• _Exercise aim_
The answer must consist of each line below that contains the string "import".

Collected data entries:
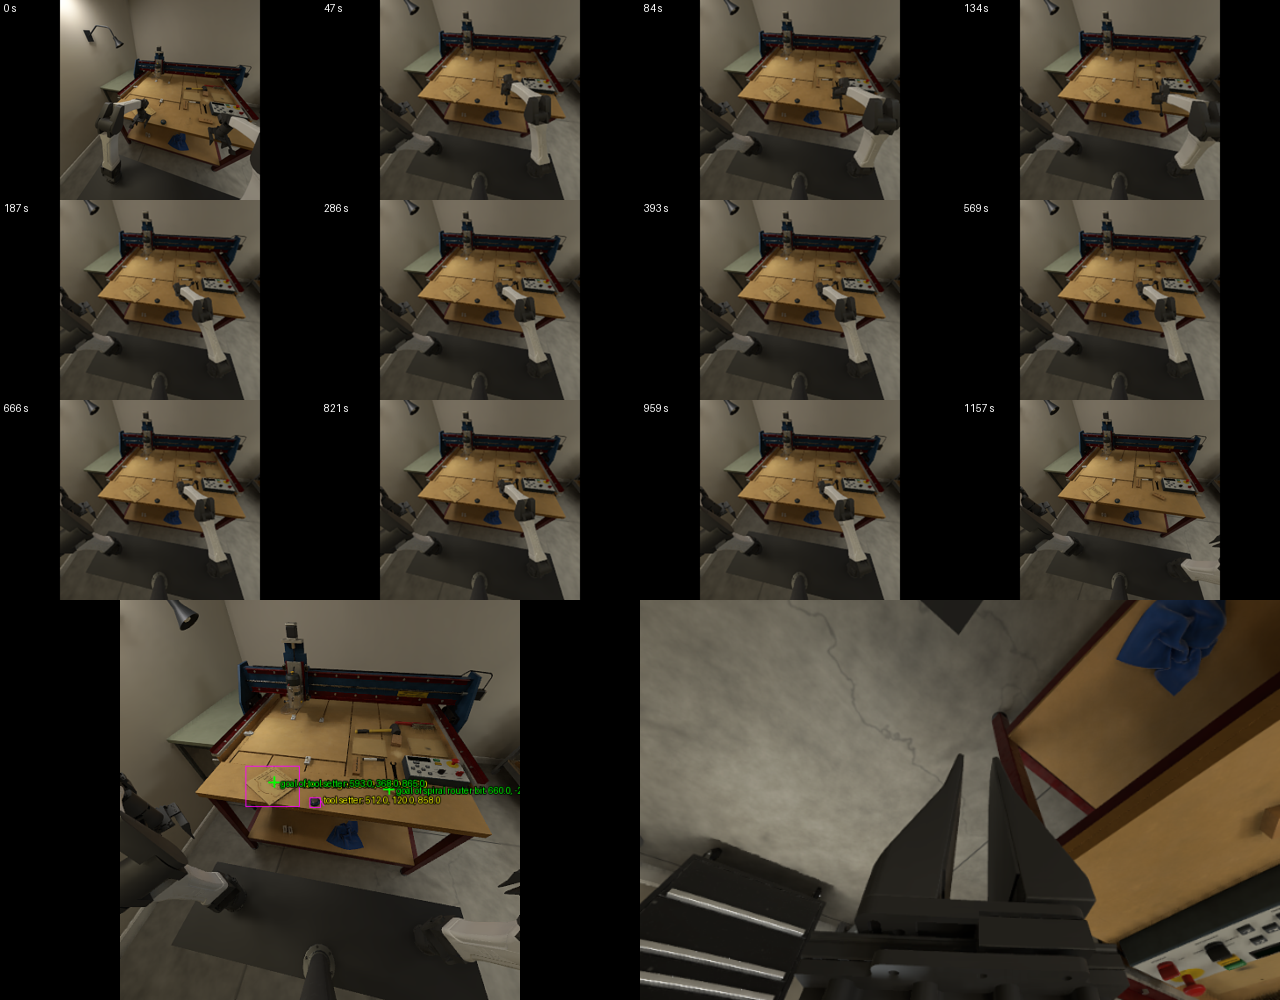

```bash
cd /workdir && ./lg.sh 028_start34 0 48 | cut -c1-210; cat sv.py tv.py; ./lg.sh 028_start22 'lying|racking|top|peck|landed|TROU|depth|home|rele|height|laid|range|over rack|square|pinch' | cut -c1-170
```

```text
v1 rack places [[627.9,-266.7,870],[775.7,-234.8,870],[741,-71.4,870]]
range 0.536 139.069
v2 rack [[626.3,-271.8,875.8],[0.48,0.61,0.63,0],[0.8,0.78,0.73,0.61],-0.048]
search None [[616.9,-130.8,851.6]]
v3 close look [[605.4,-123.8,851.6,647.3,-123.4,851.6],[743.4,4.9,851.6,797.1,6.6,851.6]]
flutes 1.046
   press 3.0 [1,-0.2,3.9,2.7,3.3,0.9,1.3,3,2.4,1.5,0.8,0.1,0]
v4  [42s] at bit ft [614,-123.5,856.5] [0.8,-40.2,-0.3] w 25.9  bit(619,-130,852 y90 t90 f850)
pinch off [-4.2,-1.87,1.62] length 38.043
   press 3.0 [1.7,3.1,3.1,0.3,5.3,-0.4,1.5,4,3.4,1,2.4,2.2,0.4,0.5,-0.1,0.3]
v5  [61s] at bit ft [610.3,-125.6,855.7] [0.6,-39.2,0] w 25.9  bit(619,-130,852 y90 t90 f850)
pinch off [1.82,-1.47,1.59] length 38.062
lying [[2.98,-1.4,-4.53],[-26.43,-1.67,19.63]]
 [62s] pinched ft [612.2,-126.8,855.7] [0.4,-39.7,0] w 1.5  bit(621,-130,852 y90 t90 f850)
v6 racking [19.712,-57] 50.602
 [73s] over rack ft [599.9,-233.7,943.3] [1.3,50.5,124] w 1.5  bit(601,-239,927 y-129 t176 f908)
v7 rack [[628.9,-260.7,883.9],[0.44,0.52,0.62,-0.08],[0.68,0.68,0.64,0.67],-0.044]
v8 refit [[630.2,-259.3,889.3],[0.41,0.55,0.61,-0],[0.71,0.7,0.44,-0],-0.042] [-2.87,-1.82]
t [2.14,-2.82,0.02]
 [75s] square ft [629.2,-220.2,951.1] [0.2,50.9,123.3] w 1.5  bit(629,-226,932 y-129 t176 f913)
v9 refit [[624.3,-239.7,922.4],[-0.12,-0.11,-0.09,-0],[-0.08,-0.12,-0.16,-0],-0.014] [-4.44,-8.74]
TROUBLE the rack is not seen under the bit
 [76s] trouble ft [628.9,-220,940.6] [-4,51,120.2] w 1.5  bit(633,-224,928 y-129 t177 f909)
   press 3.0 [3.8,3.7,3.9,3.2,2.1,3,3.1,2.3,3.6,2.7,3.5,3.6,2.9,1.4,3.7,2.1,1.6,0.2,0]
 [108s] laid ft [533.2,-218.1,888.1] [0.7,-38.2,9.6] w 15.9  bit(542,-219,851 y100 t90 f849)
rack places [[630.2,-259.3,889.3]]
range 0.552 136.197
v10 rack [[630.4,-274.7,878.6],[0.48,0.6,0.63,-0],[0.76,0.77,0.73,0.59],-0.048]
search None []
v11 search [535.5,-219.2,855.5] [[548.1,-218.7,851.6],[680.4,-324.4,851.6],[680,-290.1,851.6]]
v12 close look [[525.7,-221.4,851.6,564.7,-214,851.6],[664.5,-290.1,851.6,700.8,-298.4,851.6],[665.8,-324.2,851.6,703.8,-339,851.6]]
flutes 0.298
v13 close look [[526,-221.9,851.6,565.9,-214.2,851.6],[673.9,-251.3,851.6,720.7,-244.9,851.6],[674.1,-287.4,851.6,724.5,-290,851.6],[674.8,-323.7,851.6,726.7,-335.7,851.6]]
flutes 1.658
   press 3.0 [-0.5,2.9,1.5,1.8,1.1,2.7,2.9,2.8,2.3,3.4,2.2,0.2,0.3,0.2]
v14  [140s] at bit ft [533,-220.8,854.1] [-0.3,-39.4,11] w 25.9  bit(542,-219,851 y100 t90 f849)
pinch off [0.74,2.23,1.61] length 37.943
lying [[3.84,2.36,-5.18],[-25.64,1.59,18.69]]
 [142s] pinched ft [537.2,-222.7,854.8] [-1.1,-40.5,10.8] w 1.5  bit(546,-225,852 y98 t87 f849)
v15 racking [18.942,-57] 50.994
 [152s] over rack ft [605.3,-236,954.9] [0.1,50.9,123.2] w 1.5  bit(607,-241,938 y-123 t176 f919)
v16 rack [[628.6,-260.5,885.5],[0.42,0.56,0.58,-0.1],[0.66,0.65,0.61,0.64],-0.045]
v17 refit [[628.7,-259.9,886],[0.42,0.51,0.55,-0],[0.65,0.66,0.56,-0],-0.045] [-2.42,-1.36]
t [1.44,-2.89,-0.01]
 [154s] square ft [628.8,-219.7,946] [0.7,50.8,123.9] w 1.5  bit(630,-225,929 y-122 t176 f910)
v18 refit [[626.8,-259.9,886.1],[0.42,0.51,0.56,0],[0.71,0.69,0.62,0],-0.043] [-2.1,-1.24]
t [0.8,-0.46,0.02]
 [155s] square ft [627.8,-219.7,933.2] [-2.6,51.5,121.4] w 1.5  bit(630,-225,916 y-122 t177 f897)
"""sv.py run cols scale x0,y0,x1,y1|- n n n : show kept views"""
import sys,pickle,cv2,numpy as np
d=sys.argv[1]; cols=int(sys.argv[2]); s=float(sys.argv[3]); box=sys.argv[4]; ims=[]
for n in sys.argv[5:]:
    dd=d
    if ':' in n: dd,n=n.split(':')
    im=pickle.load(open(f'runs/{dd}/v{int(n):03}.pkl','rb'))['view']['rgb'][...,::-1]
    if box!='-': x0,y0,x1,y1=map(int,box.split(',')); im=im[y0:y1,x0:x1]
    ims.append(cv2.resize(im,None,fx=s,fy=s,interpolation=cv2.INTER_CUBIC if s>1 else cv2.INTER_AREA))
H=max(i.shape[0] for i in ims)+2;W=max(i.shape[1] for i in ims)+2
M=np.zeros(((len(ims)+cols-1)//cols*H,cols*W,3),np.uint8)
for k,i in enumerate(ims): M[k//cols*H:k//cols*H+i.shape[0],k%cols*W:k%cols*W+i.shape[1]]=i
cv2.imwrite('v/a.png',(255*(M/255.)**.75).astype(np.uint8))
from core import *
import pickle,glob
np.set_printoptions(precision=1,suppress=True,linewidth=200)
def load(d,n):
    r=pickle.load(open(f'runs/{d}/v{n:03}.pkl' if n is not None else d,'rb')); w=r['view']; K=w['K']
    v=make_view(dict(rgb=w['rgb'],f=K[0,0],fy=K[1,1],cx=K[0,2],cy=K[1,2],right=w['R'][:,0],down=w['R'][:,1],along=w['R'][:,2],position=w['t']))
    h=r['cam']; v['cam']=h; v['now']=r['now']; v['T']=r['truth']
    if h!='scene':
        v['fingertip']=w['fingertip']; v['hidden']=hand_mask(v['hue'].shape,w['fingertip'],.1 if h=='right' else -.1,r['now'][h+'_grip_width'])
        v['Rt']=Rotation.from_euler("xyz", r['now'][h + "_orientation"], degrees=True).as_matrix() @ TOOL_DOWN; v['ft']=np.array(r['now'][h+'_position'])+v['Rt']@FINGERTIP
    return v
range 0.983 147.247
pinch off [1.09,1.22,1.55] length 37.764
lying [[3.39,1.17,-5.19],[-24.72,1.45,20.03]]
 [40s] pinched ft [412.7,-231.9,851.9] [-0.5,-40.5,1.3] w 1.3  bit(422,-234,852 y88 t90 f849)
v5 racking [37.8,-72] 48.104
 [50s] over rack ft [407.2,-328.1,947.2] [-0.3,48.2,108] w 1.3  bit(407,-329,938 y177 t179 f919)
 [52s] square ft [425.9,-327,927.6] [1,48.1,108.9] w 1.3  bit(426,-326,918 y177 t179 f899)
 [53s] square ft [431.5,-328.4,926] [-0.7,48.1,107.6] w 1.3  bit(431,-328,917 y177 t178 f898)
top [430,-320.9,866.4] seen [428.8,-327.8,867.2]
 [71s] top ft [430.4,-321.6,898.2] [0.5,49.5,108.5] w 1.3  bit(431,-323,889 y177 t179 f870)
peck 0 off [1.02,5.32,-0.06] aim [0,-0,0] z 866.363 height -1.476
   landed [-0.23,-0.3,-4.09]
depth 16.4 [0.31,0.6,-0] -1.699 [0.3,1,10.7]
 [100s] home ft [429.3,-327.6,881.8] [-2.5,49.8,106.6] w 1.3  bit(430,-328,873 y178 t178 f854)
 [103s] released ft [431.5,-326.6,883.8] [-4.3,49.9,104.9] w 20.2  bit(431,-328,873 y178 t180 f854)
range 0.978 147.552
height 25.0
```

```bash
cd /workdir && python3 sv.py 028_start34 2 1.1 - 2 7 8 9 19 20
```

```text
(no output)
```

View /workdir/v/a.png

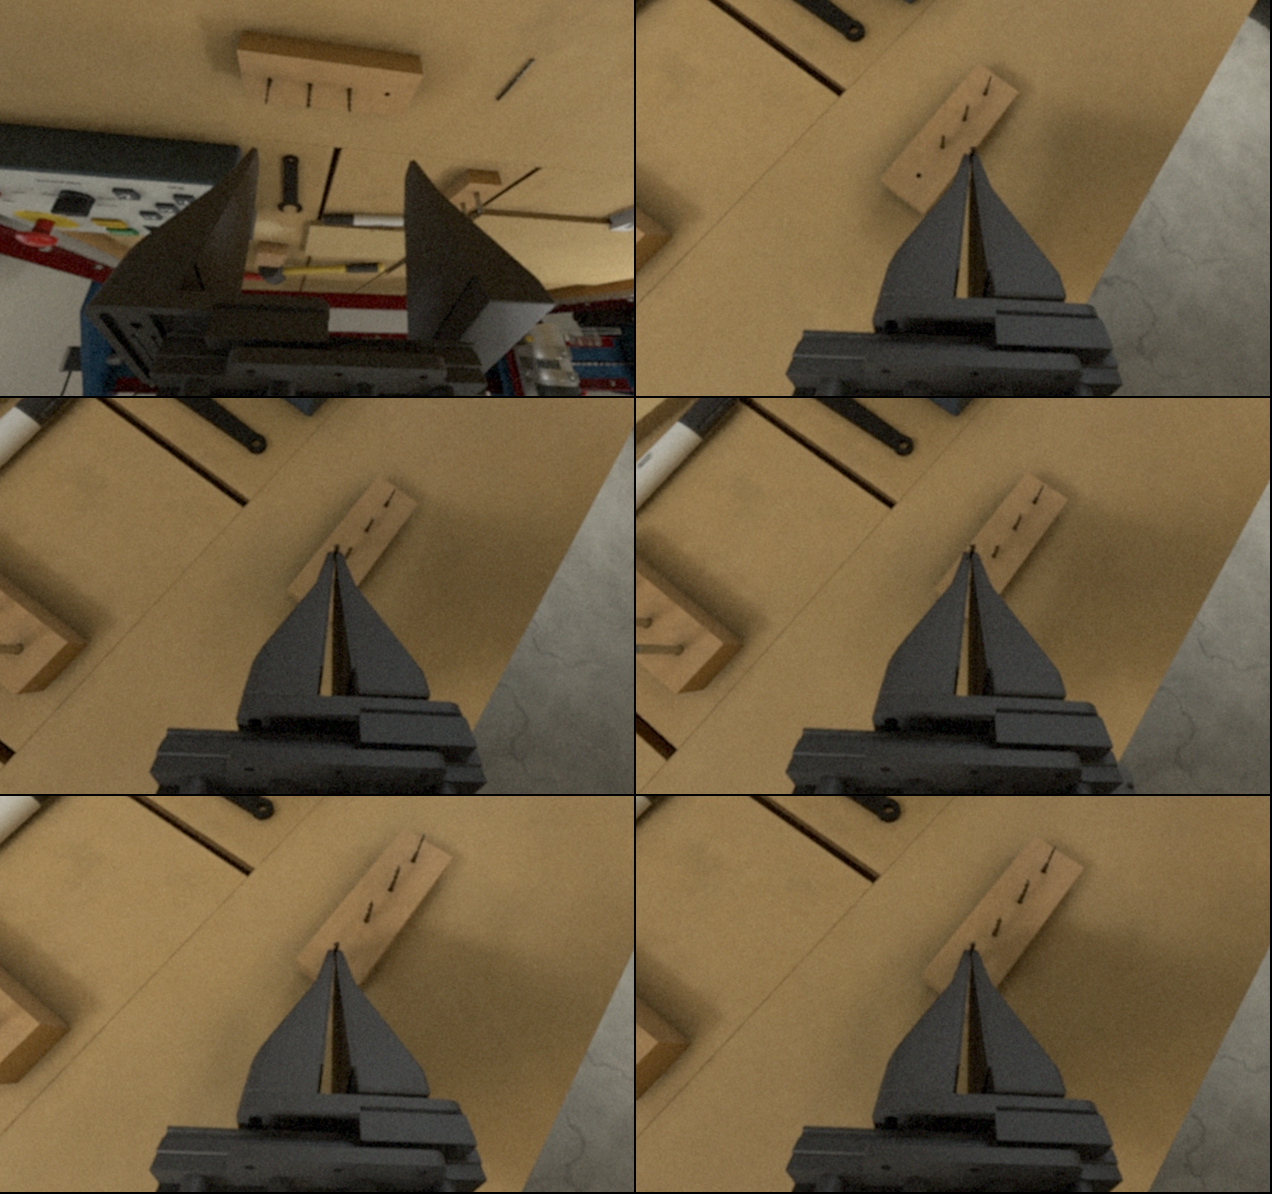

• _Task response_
import sys,pickle,cv2,numpy as np
from core import *
import pickle,glob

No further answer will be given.